Sans queue ni tête, décorticage d’une crevette grise

Après de longs mois de travail, beaucoup de marées hautes et basses, beaucoup de rencontres et beaucoup de soutien*, je suis heureux de vous annoncer la diffusion de mon premier film documentaire de 52 minutes, réalisé grâce à Annie Gonzalez, de C-P Productions et à Emma Orselli de Luna Blue Film. Il a été diffusé le 4 novembre 2023 sur la RTBF (cliquez ici) et le 12 septembre 2024 sur France 3 Hauts-de-France (cliquez ici ou ici pour le voir en “replay”).

“Sans queue ni tête, décorticage d’une crevette grise” est comme une bobine de fil de pêche que l’on déroule depuis l’armoire à trophées de Nicole Vanzinghel, décuple championne du monde de décorticage de crevettes grises à Leffrinckoucke (Nord). Ou plutôt comme un filet à planche que l’on pousse patiemment jusqu’en Hollande, d’où proviennent l’écrasante majorité des “grenades” pêchées en mer du Nord. On racle les fonds de l’industrie hollandaise avant de prendre le ferry à Algeciras, direction Tanger où plusieurs dizaines de milliers de femmes décortiquent chaque jour les quelque 30 à 50 000 tonnes de crevettes pêchées par les deux leaders de ce tout petit marché réservé aux Belges et aux habitants maritimes du Nord. On essaie de créer une sorte d’Internationale des décortiqueuses, mais échouons piteusement devant cette tâche pourtant à notre hauteur : convier pour un vrai championnat du monde de décorticage les plus qualifiées, à savoir les ouvrières des pays qui ont servi d’atelier aux entreprises hollandaises. Fin des années 1980, les industriels hollandais organisent la sous-traitance dans le bloc de l’Est : Lituanie, Pologne, Roumanie, Ukraine… Fin des années 1990, toutes les entreprises hollandaises se rapatrient sur un pays fraichement démantelé par le FMI et la Banque Mondiale : le Maroc.  

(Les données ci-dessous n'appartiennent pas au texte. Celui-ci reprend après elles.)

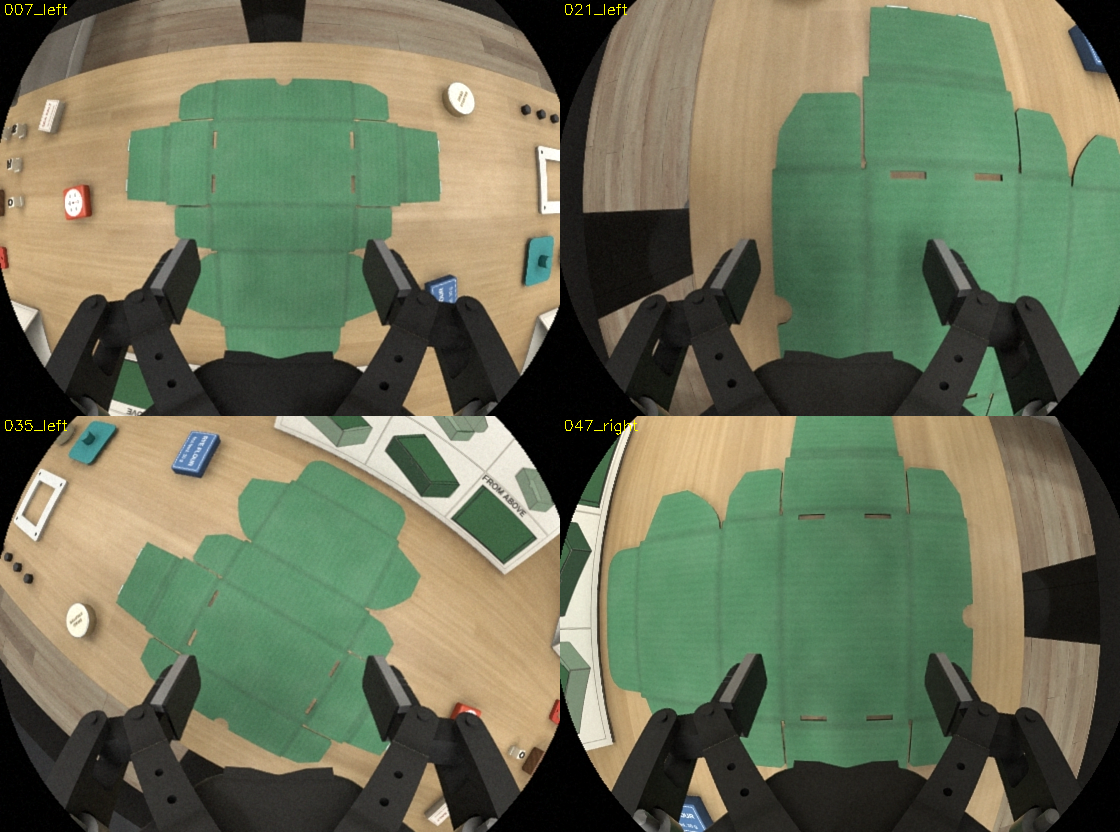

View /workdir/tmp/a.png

Le championnat du monde idéal serait celui qui verrait s’affronter les Marocaines, les Belges, les Françaises, les Hollandaises, les Polonaises, les Ukrainiennes, les Roumaines et les Lituaniennes. Comme une phase finale des ouvrières de la délocalisation du décorticage. Mais au dernier moment, les Hollandaises ont annulé et les problèmes de visa depuis le Maroc ont achevé de nous convaincre de renoncer à notre projet grandiose. Pas grave, nous avons quand même réalisé un film qui tisse un fil entre les décortiqueuses, celles dont on peut dire qu’elles exercent un des métiers les plus répétitifs au monde : près de 20 000 crevettes par jour pour Fatima C**.

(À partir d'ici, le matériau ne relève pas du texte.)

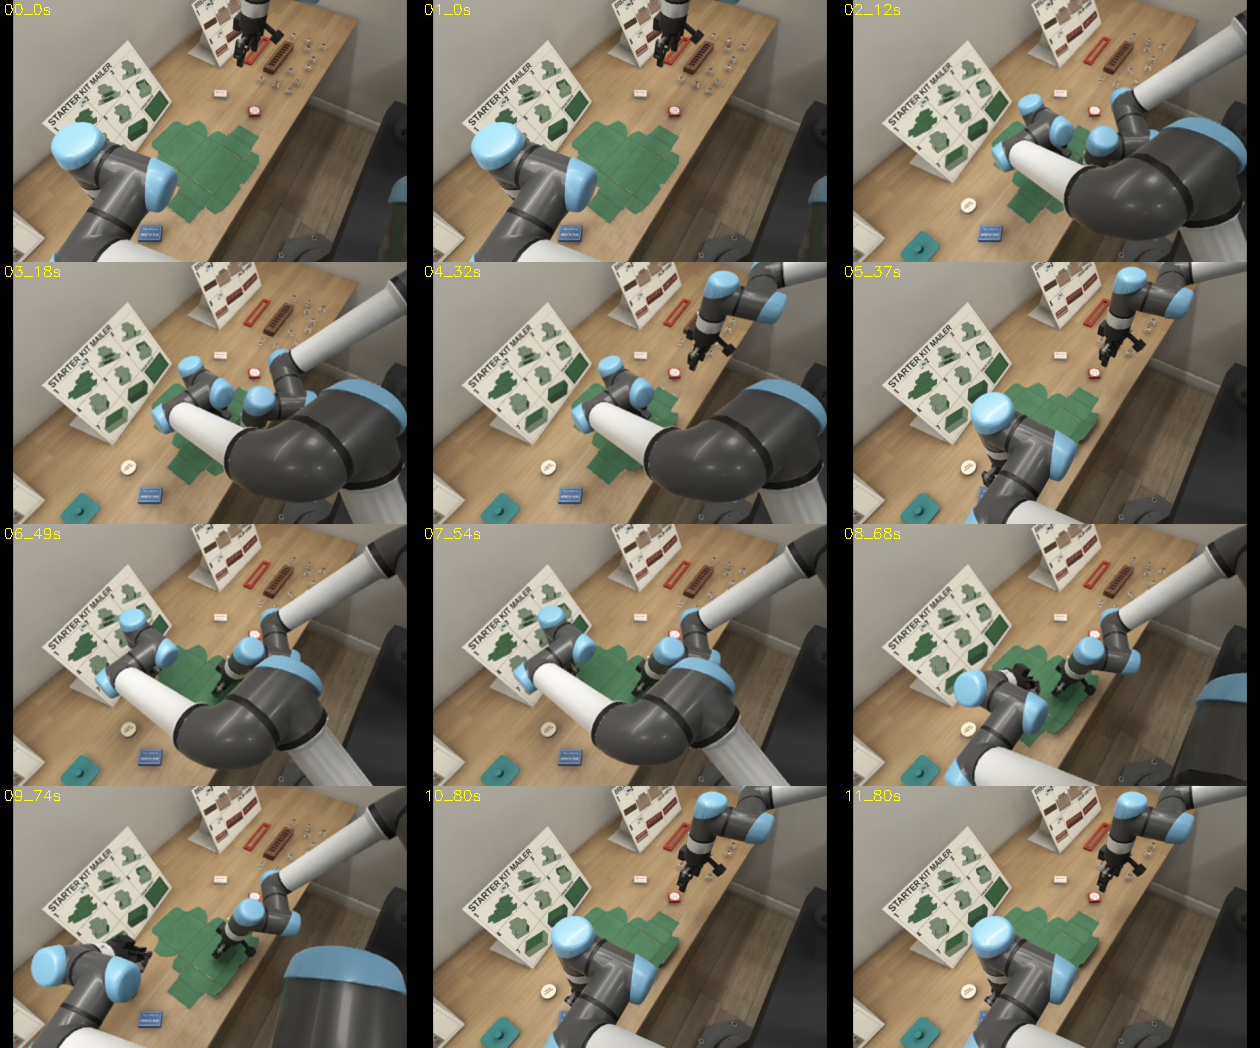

Sans queue ni tête, décorticage d’une crevette grise a été diffusé le 12 octobre 2023 au cinéma Le Studio 43 à Dunkerque, en mai 2023 au festival de documentaires de Lasalle (Cévennes), en novembre 2023 au Quesnoy (avec Cinéligue) puis en mai 2024 au bistrot du port de Grimbergen près de Bruxelles à l’occasion d’une journée dédiée à la “civilisation de la crevette”. Il sera également diffusé à la médiathèque de Loon-Plage le 15 novembre à 18 heures, projection suivie d’une discussion avec le public.

Notes

*Le film a reçu la bourse Brouillon d’un rêve de la Scam ainsi que les aides du Centre National du Cinéma et de l’image animée (CNC), du Centre du cinéma et de l’audiovisuel de la Fédération Wallonie-Bruxelles, de Pictanono, des régions Hauts-de-France et Occitanie, de France 3 Hauts-de-France ainsi que de la télévision belge RTBF.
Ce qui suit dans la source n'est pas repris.